Is not that an almost exact description of the clinical effect of trimethyldioxypurin upon the nervous system? Whereas alcohol has always promoted the onset of “maudlin misery,” a dose of caffeine promptly inhibits the lachrymal secretion. As is well known, it is impossible to shed tears after drinking a strong cup of coffee. Whence, moreover, did Helen procure nepenthe, which for a whole day dried the tears of the drinkers? We are told it came from Egypt, perhaps from upper Egypt and Ethiopia, from that territory known as Kaffa where—is it too bold an assumption?—in the days before the rise of Islam the coffee-tree was already known and cultivated.

Diderot and d’Alembert got their idea from Pietro della Valle, who supposed that Helen’s drug might have been a mixture of wine and coffee. The effects of what she administered might also be those of Indian hemp, or hashish. Pietro della Valle was an Italian traveller who visited Turkey, Egypt, Palestine, Persia, and India, his journeys lasting from 1614 to 1626. At the beginning of the eighteenth century it seems to have amused scholars to speculate concerning how far the ancients may have been acquainted with our modern intoxicants, stupefacients, and stimulants. Paschius, for instance, declared that coffee was among the gifts that Abigail brought to David, to appease his anger against Nabal—which is, of course, absurd, since the five measures of parched grain referred to in the eighteenth verse of the twenty-fifth chapter of the first book of Samuel were obviously wheat.

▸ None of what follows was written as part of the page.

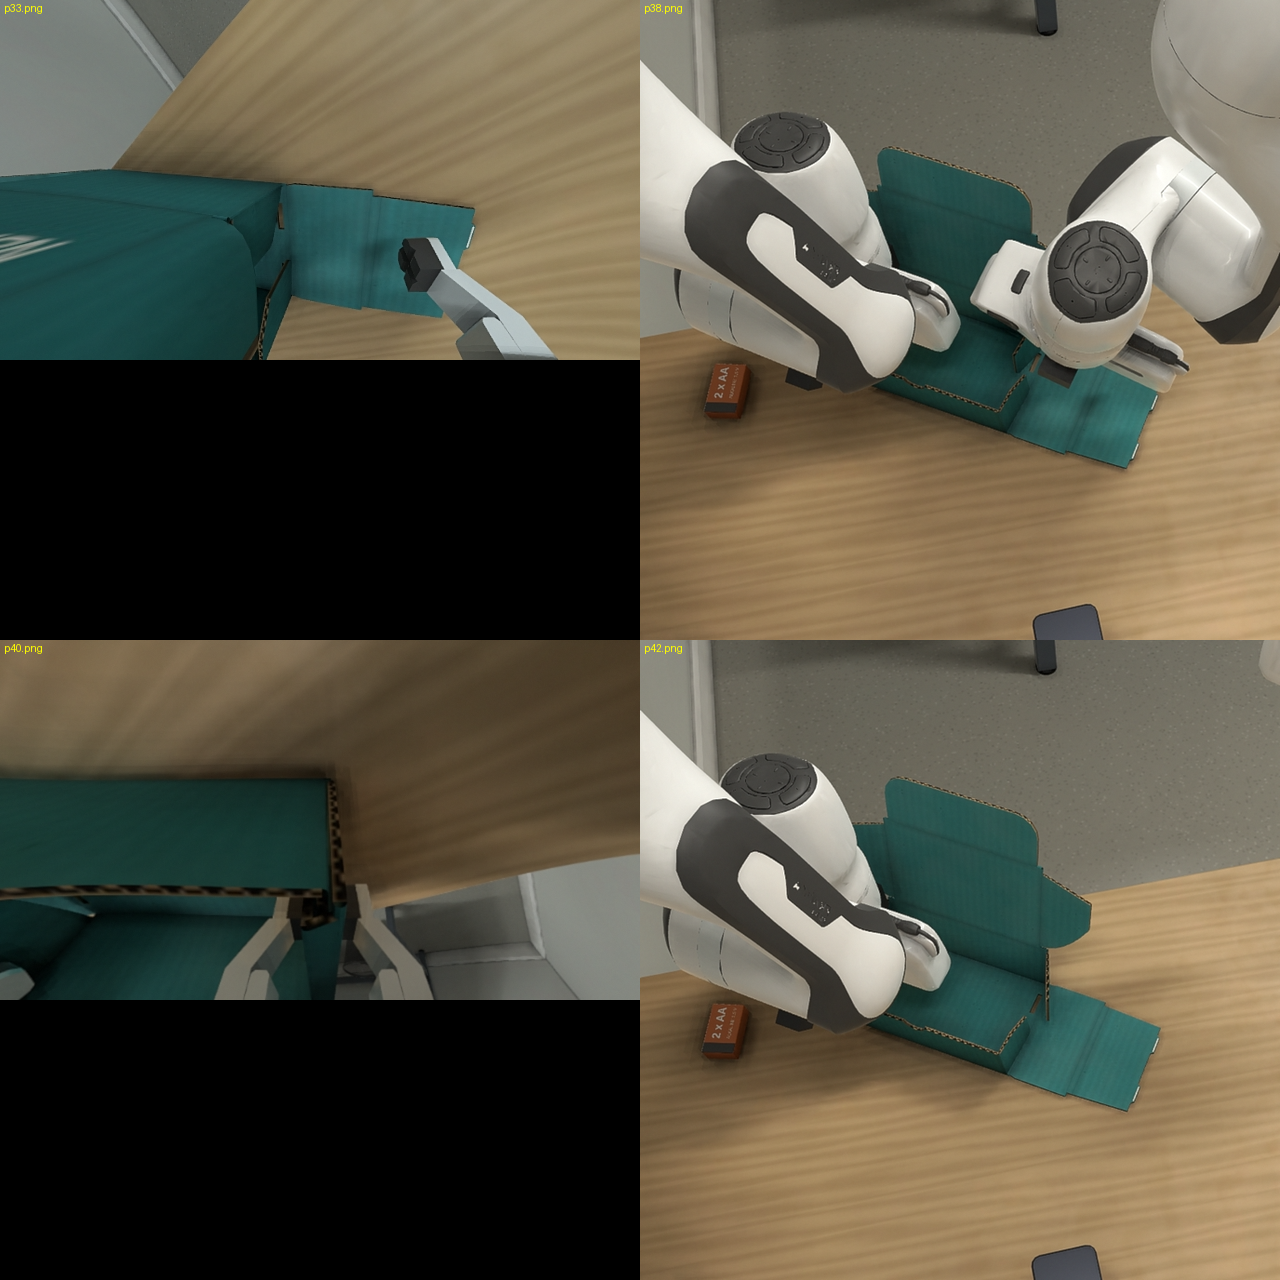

However that may be, Helen of Troy alone is mentioned in Homer as having this remarkable drug at her disposal. It was an isolated philtre, which could not seriously compete with the energy of wine. Not then. Not to the men of the days concerning which Homer wrote. That could not happen until heaps of coffee-berries were collected from the hot wadies in the land of Yemen.

Coffee and wine! Wakefulness and sleep! For the last effect of wine is sleep, whereas the last effect of coffee is wakefulness.

The antipode of sleep is not, as Nietzsche thought, the dream, but wakefulness. It was the mission of the Arabs to extract wakefulness from the coffee-bean, and decoct it into a magic potion for coming centuries. It was the children of Mohammed who were the first, with Apollonian clarity, to venture the decisive thought of protesting against sleep: “He who sleeps away half his life, lives only half his life.”

The Arabs led the attack upon unconsciousness and darkness, upon the fettering influence of gravitation; they led the attack but for which modern civilization would be unthinkable; and a strange thrill affected those who for the first time read in the book of The Thousand and One Nights the bold utterance: “Well is it for him who never sleeps!”